Universidade do Estado de Santa Catarina, Florianópolis, SC, Brasil
wxalmeida89@gmail.com
Universidade do Estado de Santa Catarina, Florianópolis, SC, Brasil
lourivalfaed@gmail.com
Recebido em 20 de agosto de 2024
Aprovado em 02 de outubro de 2024
Publicado em 11 de abril de 2025
RESUMO
O presente trabalho é uma revisão integrativa que examinou a produção de teses e dissertações sobre a intersecção entre o pensamento pedagógico de Paulo Freire e a psicanálise de Sigmund Freud, constituindo-se parte de uma tese de doutorado de mesmo escopo, porém mais abrangente, desenvolvida pelo primeiro autor e orientada pelo segundo. A pesquisa ocorreu no primeiro semestre de 2023 na Biblioteca Digital Brasileira de Teses e Dissertações (BDTD), usando os descritores “Freire”, “Freud” e “psicanálise”. Dentre os documentos encontrados, foram selecionados três trabalhos brasileiros e duas teses estadunidenses que estavam catalogadas na mesma base. A análise revelou pontos de aproximação entre os autores: a relação entre o par sadismo/masoquismo nos processos de colonização das mentes e espíritos descritos por Freire; a relevância do conceito psicanalítico de “transferência” na relação professor-aluno; a importância e a desejabilidade dos afetos e do desejo de saber na aprendizagem afetiva e engajada. A pesquisa evidencia uma ressonância entre os escritos e conceitos de Freire, majoritariamente os constantes da Pedagogia do Oprimido e da Pedagogia da Autonomia, e alguns conceitos psicanalíticos freudianos.
Palavras-chave: Freire; Freud; Psicanálise.
ABSTRACT
The present study is an integrative review that examined the production of theses and dissertations on the intersection between Paulo Freire's pedagogical thought and Sigmund Freud's psychoanalysis, constituting part of a doctoral thesis of the same scope, but more comprehensive, developed by the first author and supervised by the second.
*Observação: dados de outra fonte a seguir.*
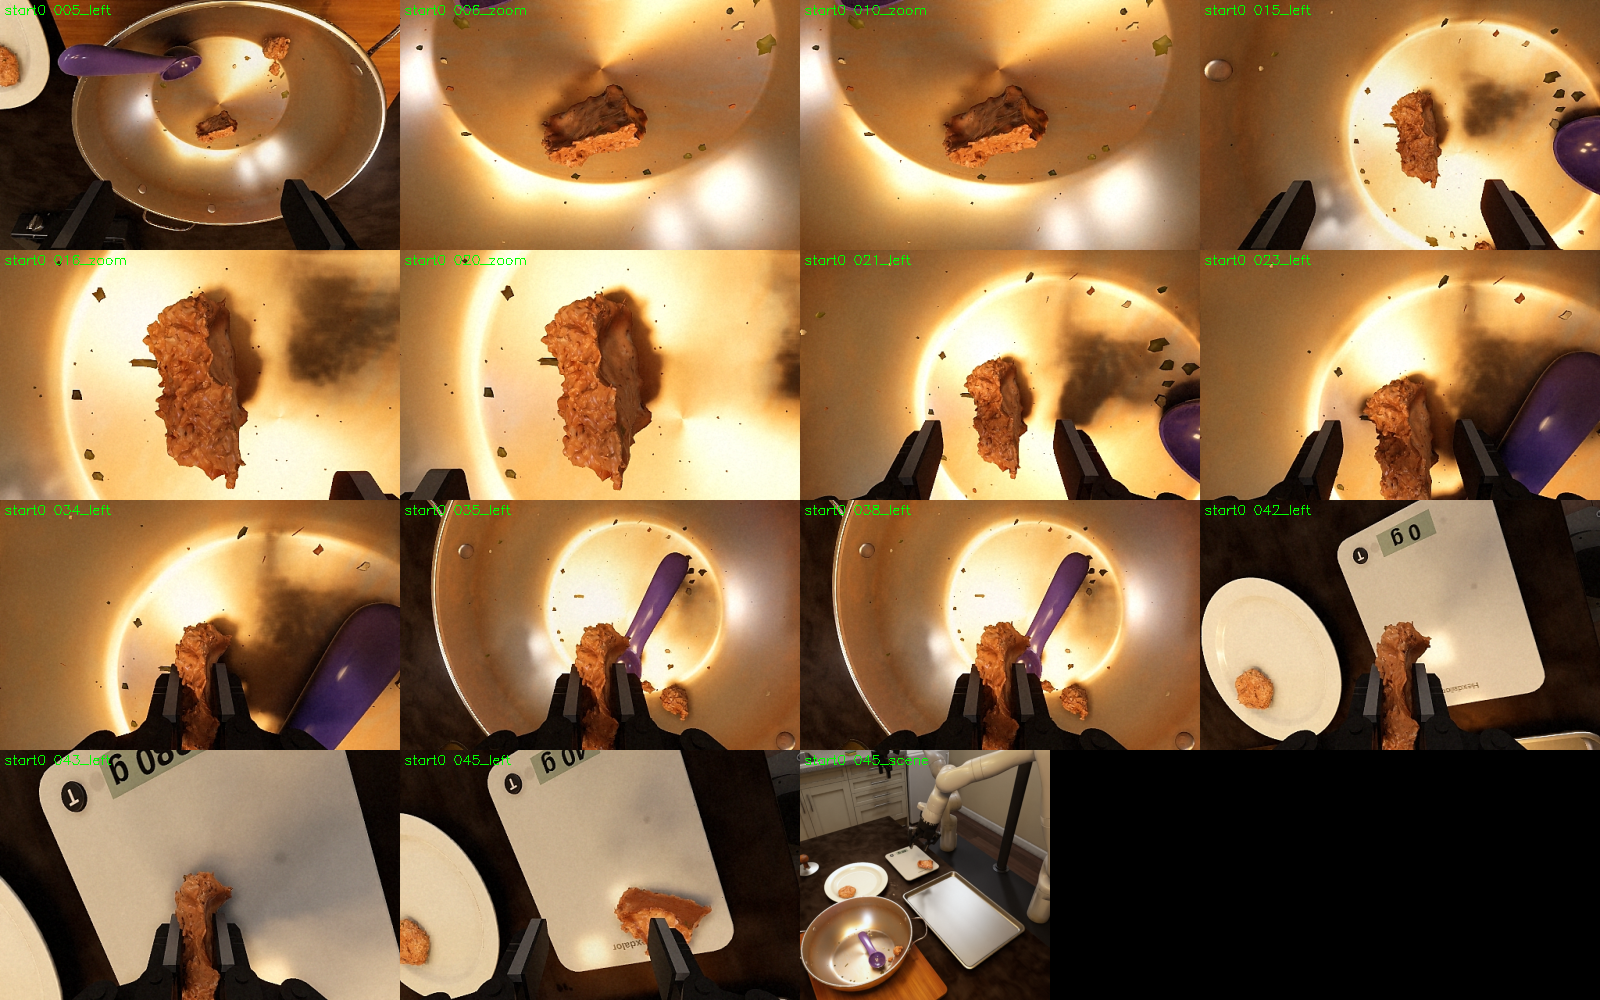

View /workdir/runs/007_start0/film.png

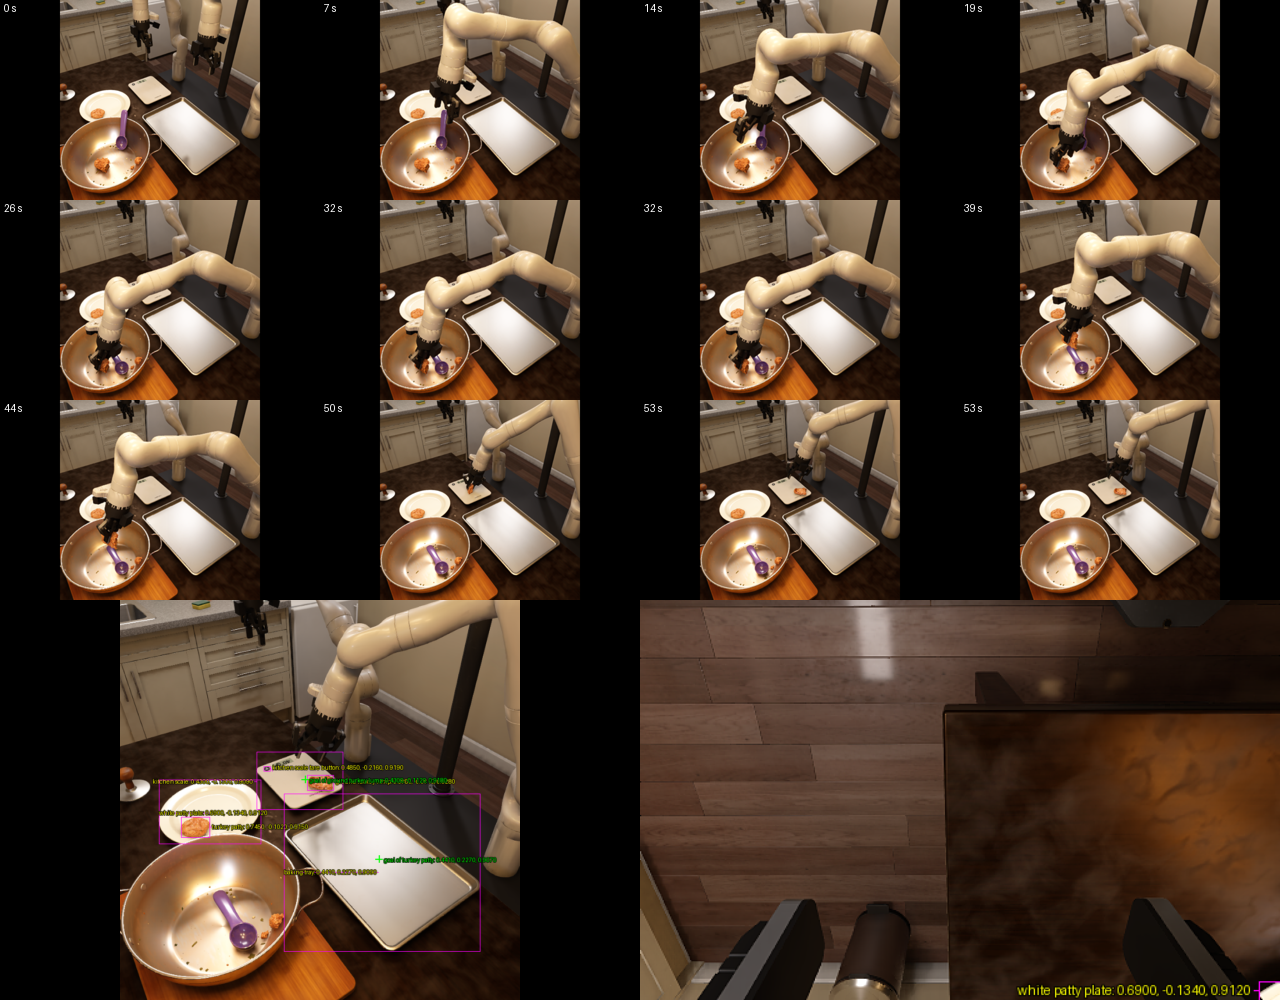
The research was conducted in the first semester of 2023 using the Brazilian Digital Library of Theses and Dissertations (BDTD) with the descriptors “Freire,” “Freud,” and “psychoanalysis.” Among the documents found, three Brazilian works and two American theses cataloged in the same database were selected. The analysis revealed points of convergence between the authors: the relationship between the sadism/masochism pair in the processes of colonization of minds and spirits described by Freire; the relevance of the psychoanalytic concept of “transference” in the teacher-student relationship; and the importance and desirability of emotions and the desire for knowledge in affective and engaged learning. The research highlights a resonance between Freire's writings and concepts, mainly those contained in the Pedagogy of the Oppressed and the Pedagogy of Autonomy, and some Freudian psychoanalytic concepts.
Keywords: Freire; Freud; Psychoanalysis.
RESUMEN
El presente trabajo es una revisión integradora que examinó la producción de tesis y disertaciones sobre la intersección entre el pensamiento pedagógico de Paulo Freire y el psicoanálisis de Sigmund Freud, formando parte de una tesis doctoral de igual alcance, pero más integral, desarrollada por el primer autor y guiada por el segundo. La investigación se llevó a cabo en el primer semestre de 2023 en la Biblioteca Digital Brasileña de Tesis y Disertaciones (BDTD), utilizando los descriptores “Freire”, “Freud” y “psicoanálisis”. Entre los documentos encontrados, se seleccionaron tres trabajos brasileños y dos tesis estadounidenses que estaban catalogadas en la misma base de datos. El análisis reveló puntos de convergencia entre los autores: la relación entre el par sadismo/masoquismo en los procesos de colonización de las mentes y espíritus descritos por Freire; la relevancia del concepto psicoanalítico de “transferencia” en la relación profesor-estudiante; y la importancia y deseabilidad de los afectos y del deseo de saber en el aprendizaje afectivo y comprometido. La investigación destaca una resonancia entre los escritos y conceptos de Freire, principalmente los contenidos en la Pedagogía del Oprimido y la Pedagogía de la Autonomía, y algunos conceptos psicoanalíticos freudianos.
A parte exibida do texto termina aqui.